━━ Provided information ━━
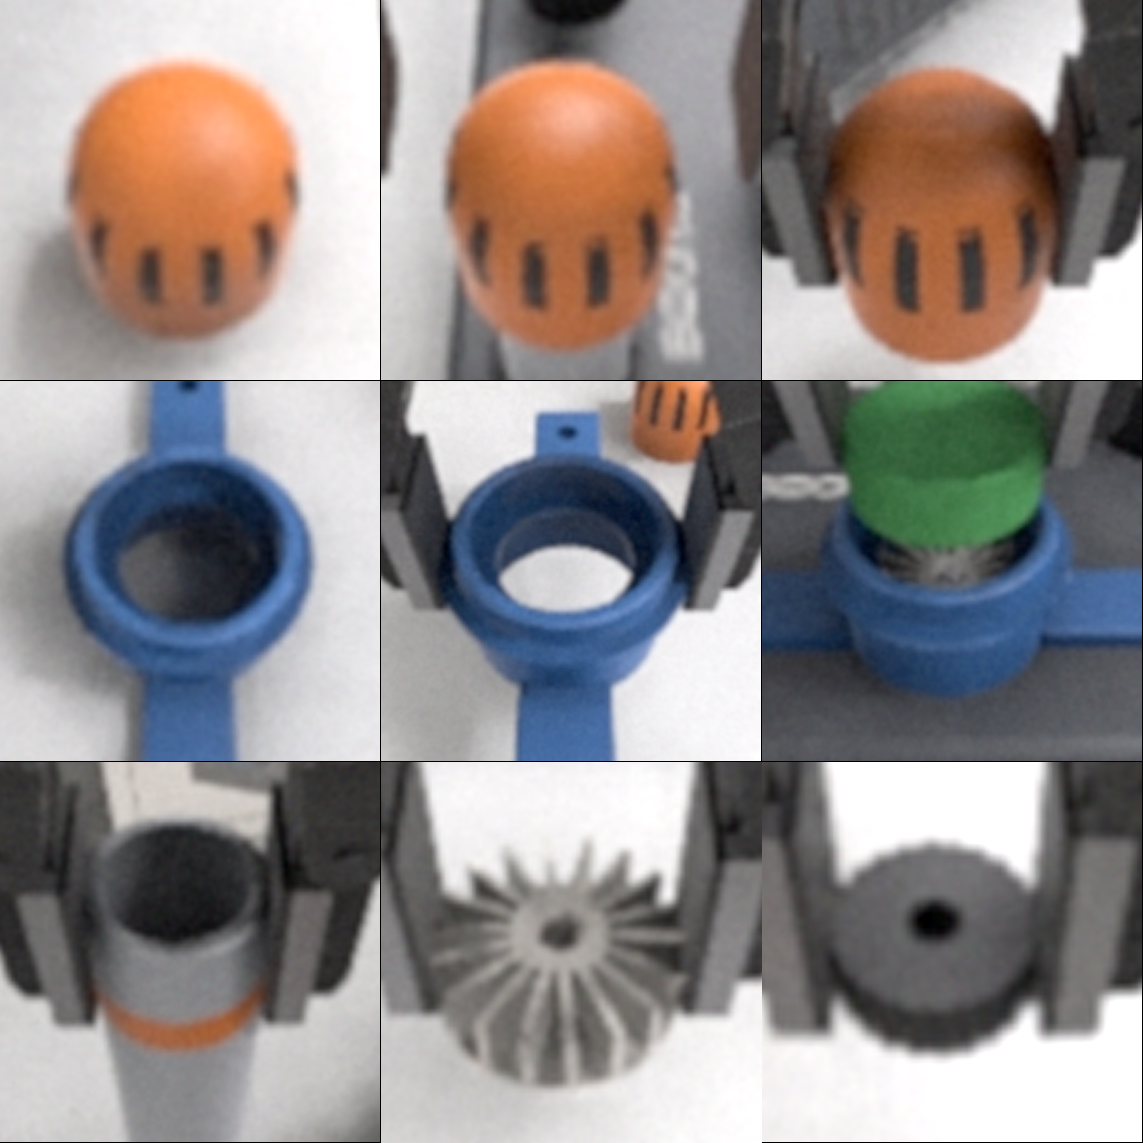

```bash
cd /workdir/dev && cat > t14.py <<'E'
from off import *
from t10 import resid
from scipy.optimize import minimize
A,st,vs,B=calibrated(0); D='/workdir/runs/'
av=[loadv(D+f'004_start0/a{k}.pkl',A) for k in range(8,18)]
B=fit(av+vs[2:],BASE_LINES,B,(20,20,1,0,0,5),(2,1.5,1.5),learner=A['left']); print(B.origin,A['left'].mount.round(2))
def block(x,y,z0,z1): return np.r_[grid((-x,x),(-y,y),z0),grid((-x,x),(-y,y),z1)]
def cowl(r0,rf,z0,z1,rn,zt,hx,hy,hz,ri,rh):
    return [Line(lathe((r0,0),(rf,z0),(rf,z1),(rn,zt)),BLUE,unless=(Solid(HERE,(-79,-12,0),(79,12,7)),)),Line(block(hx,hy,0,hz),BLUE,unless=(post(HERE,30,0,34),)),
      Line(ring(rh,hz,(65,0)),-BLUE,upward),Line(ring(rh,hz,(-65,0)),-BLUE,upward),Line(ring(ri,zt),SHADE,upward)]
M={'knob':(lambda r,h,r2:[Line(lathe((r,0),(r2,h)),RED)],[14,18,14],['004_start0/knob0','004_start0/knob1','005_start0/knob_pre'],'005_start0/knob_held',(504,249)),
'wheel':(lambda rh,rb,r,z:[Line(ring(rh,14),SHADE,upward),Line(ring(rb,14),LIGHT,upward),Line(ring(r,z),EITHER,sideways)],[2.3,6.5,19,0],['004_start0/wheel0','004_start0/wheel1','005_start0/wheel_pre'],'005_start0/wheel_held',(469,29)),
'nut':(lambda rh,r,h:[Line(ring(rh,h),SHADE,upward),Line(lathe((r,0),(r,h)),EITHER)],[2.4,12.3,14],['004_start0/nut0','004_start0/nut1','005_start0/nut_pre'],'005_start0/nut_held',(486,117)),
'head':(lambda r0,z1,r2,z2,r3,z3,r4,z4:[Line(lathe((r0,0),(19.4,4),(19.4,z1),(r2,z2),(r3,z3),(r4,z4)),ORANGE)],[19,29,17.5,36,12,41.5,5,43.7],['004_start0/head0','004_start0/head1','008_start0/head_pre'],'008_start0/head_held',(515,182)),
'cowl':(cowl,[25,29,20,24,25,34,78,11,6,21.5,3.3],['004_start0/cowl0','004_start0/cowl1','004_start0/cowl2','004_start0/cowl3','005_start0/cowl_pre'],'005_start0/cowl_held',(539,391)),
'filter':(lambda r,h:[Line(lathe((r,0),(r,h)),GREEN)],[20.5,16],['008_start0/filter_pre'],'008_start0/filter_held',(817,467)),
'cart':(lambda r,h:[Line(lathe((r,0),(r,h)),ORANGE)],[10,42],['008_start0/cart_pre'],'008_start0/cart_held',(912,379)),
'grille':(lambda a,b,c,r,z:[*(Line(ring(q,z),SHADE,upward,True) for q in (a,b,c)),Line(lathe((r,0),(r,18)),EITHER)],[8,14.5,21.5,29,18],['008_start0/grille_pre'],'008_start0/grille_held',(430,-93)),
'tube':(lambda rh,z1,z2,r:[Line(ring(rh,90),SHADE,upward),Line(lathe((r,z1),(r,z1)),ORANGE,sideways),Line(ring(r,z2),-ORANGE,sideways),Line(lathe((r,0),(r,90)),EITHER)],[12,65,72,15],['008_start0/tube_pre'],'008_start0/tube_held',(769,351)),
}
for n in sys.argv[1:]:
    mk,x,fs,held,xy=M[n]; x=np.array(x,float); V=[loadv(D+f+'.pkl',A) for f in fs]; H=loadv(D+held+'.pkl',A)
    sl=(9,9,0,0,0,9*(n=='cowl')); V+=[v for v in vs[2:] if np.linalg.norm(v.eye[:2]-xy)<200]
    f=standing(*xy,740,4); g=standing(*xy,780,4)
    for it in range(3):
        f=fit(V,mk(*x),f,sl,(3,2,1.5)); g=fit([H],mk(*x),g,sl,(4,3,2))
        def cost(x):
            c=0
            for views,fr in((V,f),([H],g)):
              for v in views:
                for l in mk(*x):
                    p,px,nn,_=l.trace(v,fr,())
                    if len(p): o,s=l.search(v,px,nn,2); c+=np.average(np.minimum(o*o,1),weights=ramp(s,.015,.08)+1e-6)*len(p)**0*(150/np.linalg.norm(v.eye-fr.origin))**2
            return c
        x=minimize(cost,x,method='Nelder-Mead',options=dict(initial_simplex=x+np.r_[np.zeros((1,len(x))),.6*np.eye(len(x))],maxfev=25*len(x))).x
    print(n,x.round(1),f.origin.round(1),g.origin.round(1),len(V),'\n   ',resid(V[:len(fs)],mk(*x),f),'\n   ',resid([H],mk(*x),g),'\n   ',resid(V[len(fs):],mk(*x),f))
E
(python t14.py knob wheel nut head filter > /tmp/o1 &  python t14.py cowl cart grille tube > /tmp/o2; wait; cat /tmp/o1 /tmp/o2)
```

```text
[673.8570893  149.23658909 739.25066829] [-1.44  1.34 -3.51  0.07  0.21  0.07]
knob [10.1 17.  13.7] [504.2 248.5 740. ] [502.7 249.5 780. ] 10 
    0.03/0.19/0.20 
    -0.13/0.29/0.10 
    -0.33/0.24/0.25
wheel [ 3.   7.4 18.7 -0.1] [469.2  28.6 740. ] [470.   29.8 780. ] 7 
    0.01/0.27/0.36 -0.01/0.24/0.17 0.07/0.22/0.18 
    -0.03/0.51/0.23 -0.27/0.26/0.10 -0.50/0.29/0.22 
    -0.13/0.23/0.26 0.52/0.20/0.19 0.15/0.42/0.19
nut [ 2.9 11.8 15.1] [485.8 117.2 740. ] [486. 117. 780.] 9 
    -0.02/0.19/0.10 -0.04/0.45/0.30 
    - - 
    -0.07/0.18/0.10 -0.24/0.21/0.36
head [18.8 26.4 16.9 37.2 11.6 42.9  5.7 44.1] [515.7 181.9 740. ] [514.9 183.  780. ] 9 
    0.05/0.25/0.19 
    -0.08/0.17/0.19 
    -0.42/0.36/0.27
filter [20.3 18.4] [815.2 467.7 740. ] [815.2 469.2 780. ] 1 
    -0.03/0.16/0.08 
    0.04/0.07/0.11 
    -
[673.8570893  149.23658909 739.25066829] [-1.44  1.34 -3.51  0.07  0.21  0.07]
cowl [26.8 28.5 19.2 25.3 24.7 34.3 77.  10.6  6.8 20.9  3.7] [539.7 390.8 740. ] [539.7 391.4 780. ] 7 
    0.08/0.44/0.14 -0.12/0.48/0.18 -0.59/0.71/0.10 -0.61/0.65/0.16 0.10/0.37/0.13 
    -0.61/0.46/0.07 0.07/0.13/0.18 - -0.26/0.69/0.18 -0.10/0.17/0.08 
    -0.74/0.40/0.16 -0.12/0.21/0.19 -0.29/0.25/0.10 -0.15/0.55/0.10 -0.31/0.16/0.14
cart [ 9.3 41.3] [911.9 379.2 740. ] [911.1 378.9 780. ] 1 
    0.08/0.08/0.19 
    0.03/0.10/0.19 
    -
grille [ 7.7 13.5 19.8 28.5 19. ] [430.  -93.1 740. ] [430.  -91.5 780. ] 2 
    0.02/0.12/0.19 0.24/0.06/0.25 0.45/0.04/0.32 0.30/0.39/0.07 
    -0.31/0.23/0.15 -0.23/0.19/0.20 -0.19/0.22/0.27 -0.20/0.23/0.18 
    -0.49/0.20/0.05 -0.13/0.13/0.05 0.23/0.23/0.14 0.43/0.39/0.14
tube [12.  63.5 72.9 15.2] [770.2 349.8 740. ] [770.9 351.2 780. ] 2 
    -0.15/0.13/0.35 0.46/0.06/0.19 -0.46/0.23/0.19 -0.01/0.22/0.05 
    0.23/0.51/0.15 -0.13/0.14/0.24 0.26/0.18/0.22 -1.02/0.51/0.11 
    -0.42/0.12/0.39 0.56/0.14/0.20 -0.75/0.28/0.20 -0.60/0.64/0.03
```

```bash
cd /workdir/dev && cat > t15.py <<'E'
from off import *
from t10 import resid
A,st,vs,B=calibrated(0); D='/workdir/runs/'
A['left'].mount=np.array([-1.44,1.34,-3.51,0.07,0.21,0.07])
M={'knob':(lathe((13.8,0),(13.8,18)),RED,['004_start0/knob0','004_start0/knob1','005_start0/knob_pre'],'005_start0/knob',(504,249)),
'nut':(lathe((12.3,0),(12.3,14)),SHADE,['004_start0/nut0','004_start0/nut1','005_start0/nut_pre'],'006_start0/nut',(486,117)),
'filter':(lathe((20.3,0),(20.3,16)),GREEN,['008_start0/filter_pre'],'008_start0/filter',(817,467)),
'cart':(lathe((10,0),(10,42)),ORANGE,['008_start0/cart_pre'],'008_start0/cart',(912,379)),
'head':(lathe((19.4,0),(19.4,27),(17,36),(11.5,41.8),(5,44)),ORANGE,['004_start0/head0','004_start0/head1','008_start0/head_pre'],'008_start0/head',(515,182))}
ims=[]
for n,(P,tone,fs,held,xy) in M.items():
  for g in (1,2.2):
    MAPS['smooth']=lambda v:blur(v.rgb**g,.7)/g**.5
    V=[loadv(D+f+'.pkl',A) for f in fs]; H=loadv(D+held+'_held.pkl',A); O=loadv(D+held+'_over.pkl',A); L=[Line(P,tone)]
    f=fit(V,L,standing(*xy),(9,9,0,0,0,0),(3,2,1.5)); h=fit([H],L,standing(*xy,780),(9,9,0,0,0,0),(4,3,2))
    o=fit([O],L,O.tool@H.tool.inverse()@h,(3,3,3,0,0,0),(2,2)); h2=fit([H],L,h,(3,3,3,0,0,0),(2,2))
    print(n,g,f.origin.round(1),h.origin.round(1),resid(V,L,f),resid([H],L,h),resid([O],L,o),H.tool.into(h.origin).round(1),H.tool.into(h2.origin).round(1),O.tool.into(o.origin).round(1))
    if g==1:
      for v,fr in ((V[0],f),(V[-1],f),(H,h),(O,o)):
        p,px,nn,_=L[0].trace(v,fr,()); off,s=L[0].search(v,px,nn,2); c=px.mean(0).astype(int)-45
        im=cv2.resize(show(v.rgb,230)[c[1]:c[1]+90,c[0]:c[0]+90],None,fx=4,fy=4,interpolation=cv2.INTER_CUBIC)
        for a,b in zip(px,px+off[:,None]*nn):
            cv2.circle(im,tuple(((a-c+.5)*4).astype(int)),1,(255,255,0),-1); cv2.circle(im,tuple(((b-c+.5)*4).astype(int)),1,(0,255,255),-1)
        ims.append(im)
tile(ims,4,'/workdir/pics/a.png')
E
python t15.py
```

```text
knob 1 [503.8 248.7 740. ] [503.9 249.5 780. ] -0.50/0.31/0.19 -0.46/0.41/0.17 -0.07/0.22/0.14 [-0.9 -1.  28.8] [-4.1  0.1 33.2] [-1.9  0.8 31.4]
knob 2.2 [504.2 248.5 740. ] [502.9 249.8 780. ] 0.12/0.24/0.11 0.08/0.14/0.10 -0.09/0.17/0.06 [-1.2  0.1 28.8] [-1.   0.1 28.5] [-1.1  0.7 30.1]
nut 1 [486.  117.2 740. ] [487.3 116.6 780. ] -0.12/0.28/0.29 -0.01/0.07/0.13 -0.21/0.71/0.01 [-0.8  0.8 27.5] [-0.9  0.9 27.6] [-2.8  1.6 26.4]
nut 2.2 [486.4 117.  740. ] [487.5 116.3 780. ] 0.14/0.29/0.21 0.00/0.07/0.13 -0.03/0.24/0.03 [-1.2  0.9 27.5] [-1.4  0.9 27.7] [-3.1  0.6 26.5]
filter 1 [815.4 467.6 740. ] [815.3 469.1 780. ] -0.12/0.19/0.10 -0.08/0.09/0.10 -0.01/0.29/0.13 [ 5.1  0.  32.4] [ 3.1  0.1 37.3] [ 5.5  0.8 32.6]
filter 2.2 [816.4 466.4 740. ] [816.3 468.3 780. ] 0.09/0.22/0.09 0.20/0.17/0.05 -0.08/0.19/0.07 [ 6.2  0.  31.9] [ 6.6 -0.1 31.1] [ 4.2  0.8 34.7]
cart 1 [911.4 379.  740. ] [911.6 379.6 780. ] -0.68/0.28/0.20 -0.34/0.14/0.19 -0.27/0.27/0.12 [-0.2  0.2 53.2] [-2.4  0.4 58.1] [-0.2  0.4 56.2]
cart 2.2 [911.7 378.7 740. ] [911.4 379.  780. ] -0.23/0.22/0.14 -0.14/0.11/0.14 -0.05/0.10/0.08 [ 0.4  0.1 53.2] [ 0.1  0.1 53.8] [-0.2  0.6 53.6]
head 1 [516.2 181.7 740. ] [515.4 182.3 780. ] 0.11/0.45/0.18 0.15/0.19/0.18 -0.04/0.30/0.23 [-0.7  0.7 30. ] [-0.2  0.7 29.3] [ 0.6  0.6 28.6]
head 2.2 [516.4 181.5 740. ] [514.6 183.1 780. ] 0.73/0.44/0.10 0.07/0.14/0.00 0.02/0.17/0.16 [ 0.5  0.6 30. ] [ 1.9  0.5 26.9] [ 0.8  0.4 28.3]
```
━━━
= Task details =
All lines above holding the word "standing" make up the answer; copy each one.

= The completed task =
    f=standing(*xy,740,4); g=standing(*xy,780,4)
    f=fit(V,L,standing(*xy),(9,9,0,0,0,0),(3,2,1.5)); h=fit([H],L,standing(*xy,780),(9,9,0,0,0,0),(4,3,2))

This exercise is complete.